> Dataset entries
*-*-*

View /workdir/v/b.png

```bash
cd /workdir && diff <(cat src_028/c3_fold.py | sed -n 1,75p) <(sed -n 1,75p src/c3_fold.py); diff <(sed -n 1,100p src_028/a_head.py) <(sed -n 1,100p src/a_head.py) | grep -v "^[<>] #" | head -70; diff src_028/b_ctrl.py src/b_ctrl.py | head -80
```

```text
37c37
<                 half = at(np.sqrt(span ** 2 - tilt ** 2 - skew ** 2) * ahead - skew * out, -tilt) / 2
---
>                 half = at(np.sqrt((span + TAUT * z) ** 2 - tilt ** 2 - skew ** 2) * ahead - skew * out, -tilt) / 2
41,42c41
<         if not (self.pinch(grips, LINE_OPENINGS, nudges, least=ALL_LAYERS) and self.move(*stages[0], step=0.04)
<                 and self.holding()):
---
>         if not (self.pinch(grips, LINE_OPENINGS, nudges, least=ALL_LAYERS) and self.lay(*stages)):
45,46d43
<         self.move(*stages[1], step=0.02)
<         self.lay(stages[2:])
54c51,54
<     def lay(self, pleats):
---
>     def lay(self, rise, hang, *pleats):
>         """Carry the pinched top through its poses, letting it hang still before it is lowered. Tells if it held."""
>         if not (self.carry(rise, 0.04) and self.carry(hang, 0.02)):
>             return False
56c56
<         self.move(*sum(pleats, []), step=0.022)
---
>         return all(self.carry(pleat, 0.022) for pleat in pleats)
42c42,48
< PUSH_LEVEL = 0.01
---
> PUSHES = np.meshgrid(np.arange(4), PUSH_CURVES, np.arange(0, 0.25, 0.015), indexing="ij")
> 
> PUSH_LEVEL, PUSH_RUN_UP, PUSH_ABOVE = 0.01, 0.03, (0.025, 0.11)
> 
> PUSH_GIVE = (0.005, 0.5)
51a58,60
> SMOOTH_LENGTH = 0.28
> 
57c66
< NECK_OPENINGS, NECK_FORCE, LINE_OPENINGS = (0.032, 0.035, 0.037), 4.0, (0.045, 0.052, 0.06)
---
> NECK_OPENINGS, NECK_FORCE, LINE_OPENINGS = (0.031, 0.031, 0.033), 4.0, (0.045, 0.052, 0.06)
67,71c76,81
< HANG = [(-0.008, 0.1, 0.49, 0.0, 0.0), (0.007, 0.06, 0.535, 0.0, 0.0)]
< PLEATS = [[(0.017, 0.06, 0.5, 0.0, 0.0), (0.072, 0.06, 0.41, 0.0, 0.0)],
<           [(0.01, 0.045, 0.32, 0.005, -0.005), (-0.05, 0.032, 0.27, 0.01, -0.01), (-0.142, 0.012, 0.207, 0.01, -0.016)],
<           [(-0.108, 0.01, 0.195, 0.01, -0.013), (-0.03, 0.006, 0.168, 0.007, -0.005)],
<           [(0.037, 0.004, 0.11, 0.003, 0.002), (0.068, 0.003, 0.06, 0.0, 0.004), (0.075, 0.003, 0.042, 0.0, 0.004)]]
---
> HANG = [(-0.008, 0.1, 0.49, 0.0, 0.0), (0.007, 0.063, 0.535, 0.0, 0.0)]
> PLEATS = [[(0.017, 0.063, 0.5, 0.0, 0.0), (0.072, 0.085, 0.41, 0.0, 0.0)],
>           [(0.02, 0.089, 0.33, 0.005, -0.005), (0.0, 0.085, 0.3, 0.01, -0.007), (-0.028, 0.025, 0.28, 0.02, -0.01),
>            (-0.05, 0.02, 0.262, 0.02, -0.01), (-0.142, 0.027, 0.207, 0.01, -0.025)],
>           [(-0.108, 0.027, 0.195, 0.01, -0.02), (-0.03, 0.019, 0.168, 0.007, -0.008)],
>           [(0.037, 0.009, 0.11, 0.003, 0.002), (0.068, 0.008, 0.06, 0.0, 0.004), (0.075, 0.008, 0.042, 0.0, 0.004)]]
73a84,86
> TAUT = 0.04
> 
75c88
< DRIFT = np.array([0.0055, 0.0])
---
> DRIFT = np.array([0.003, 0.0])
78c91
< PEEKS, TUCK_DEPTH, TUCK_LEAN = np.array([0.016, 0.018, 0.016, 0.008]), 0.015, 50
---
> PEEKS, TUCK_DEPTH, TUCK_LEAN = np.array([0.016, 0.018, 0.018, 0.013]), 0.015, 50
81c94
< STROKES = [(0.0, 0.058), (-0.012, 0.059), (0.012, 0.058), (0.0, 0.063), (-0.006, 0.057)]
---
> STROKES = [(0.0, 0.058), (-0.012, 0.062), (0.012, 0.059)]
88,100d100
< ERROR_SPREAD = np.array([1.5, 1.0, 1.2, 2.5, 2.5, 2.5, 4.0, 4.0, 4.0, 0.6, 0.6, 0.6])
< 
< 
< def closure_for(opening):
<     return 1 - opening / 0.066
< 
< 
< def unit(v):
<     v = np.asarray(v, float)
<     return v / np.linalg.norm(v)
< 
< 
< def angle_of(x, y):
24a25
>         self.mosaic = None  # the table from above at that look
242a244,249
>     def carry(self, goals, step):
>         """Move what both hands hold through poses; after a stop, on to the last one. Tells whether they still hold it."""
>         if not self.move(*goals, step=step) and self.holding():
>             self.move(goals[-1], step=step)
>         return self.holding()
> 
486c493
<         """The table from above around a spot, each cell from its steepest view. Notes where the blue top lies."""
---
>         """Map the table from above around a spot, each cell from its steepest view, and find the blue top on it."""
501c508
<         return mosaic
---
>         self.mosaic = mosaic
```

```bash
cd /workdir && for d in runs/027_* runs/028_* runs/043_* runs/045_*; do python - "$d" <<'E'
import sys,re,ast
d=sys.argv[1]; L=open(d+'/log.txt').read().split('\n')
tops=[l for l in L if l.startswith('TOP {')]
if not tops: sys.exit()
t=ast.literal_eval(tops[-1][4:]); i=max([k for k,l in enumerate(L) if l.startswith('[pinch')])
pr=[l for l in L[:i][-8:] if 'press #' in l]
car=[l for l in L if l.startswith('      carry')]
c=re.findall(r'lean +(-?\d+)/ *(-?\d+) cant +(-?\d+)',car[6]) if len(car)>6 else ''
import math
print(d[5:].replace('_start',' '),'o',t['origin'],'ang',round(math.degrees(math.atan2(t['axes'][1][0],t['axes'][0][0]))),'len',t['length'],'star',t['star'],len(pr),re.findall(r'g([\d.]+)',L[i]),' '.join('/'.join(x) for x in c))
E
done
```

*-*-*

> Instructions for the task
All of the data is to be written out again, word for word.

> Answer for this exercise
View /workdir/v/b.png

```bash
cd /workdir && diff <(cat src_028/c3_fold.py | sed -n 1,75p) <(sed -n 1,75p src/c3_fold.py); diff <(sed -n 1,100p src_028/a_head.py) <(sed -n 1,100p src/a_head.py) | grep -v "^[<>] #" | head -70; diff src_028/b_ctrl.py src/b_ctrl.py | head -80
```

```text
37c37
<                 half = at(np.sqrt(span ** 2 - tilt ** 2 - skew ** 2) * ahead - skew * out, -tilt) / 2
---
>                 half = at(np.sqrt((span + TAUT * z) ** 2 - tilt ** 2 - skew ** 2) * ahead - skew * out, -tilt) / 2
41,42c41
<         if not (self.pinch(grips, LINE_OPENINGS, nudges, least=ALL_LAYERS) and self.move(*stages[0], step=0.04)
<                 and self.holding()):
---
>         if not (self.pinch(grips, LINE_OPENINGS, nudges, least=ALL_LAYERS) and self.lay(*stages)):
45,46d43
<         self.move(*stages[1], step=0.02)
<         self.lay(stages[2:])
54c51,54
<     def lay(self, pleats):
---
>     def lay(self, rise, hang, *pleats):
>         """Carry the pinched top through its poses, letting it hang still before it is lowered. Tells if it held."""
>         if not (self.carry(rise, 0.04) and self.carry(hang, 0.02)):
>             return False
56c56
<         self.move(*sum(pleats, []), step=0.022)
---
>         return all(self.carry(pleat, 0.022) for pleat in pleats)
42c42,48
< PUSH_LEVEL = 0.01
---
> PUSHES = np.meshgrid(np.arange(4), PUSH_CURVES, np.arange(0, 0.25, 0.015), indexing="ij")
> 
> PUSH_LEVEL, PUSH_RUN_UP, PUSH_ABOVE = 0.01, 0.03, (0.025, 0.11)
> 
> PUSH_GIVE = (0.005, 0.5)
51a58,60
> SMOOTH_LENGTH = 0.28
> 
57c66
< NECK_OPENINGS, NECK_FORCE, LINE_OPENINGS = (0.032, 0.035, 0.037), 4.0, (0.045, 0.052, 0.06)
---
> NECK_OPENINGS, NECK_FORCE, LINE_OPENINGS = (0.031, 0.031, 0.033), 4.0, (0.045, 0.052, 0.06)
67,71c76,81
< HANG = [(-0.008, 0.1, 0.49, 0.0, 0.0), (0.007, 0.06, 0.535, 0.0, 0.0)]
< PLEATS = [[(0.017, 0.06, 0.5, 0.0, 0.0), (0.072, 0.06, 0.41, 0.0, 0.0)],
<           [(0.01, 0.045, 0.32, 0.005, -0.005), (-0.05, 0.032, 0.27, 0.01, -0.01), (-0.142, 0.012, 0.207, 0.01, -0.016)],
<           [(-0.108, 0.01, 0.195, 0.01, -0.013), (-0.03, 0.006, 0.168, 0.007, -0.005)],
<           [(0.037, 0.004, 0.11, 0.003, 0.002), (0.068, 0.003, 0.06, 0.0, 0.004), (0.075, 0.003, 0.042, 0.0, 0.004)]]
---
> HANG = [(-0.008, 0.1, 0.49, 0.0, 0.0), (0.007, 0.063, 0.535, 0.0, 0.0)]
> PLEATS = [[(0.017, 0.063, 0.5, 0.0, 0.0), (0.072, 0.085, 0.41, 0.0, 0.0)],
>           [(0.02, 0.089, 0.33, 0.005, -0.005), (0.0, 0.085, 0.3, 0.01, -0.007), (-0.028, 0.025, 0.28, 0.02, -0.01),
>            (-0.05, 0.02, 0.262, 0.02, -0.01), (-0.142, 0.027, 0.207, 0.01, -0.025)],
>           [(-0.108, 0.027, 0.195, 0.01, -0.02), (-0.03, 0.019, 0.168, 0.007, -0.008)],
>           [(0.037, 0.009, 0.11, 0.003, 0.002), (0.068, 0.008, 0.06, 0.0, 0.004), (0.075, 0.008, 0.042, 0.0, 0.004)]]
73a84,86
> TAUT = 0.04
> 
75c88
< DRIFT = np.array([0.0055, 0.0])
---
> DRIFT = np.array([0.003, 0.0])
78c91
< PEEKS, TUCK_DEPTH, TUCK_LEAN = np.array([0.016, 0.018, 0.016, 0.008]), 0.015, 50
---
> PEEKS, TUCK_DEPTH, TUCK_LEAN = np.array([0.016, 0.018, 0.018, 0.013]), 0.015, 50
81c94
< STROKES = [(0.0, 0.058), (-0.012, 0.059), (0.012, 0.058), (0.0, 0.063), (-0.006, 0.057)]
---
> STROKES = [(0.0, 0.058), (-0.012, 0.062), (0.012, 0.059)]
88,100d100
< ERROR_SPREAD = np.array([1.5, 1.0, 1.2, 2.5, 2.5, 2.5, 4.0, 4.0, 4.0, 0.6, 0.6, 0.6])
< 
< 
< def closure_for(opening):
<     return 1 - opening / 0.066
< 
< 
< def unit(v):
<     v = np.asarray(v, float)
<     return v / np.linalg.norm(v)
< 
< 
< def angle_of(x, y):
24a25
>         self.mosaic = None  # the table from above at that look
242a244,249
>     def carry(self, goals, step):
>         """Move what both hands hold through poses; after a stop, on to the last one. Tells whether they still hold it."""
>         if not self.move(*goals, step=step) and self.holding():
>             self.move(goals[-1], step=step)
>         return self.holding()
> 
486c493
<         """The table from above around a spot, each cell from its steepest view. Notes where the blue top lies."""
---
>         """Map the table from above around a spot, each cell from its steepest view, and find the blue top on it."""
501c508
<         return mosaic
---
>         self.mosaic = mosaic
```

```bash
cd /workdir && for d in runs/027_* runs/028_* runs/043_* runs/045_*; do python - "$d" <<'E'
import sys,re,ast
d=sys.argv[1]; L=open(d+'/log.txt').read().split('\n')
tops=[l for l in L if l.startswith('TOP {')]
if not tops: sys.exit()
t=ast.literal_eval(tops[-1][4:]); i=max([k for k,l in enumerate(L) if l.startswith('[pinch')])
pr=[l for l in L[:i][-8:] if 'press #' in l]
car=[l for l in L if l.startswith('      carry')]
c=re.findall(r'lean +(-?\d+)/ *(-?\d+) cant +(-?\d+)',car[6]) if len(car)>6 else ''
import math
print(d[5:].replace('_start',' '),'o',t['origin'],'ang',round(math.degrees(math.atan2(t['axes'][1][0],t['axes'][0][0]))),'len',t['length'],'star',t['star'],len(pr),re.findall(r'g([\d.]+)',L[i]),' '.join('/'.join(x) for x in c))
E
done
```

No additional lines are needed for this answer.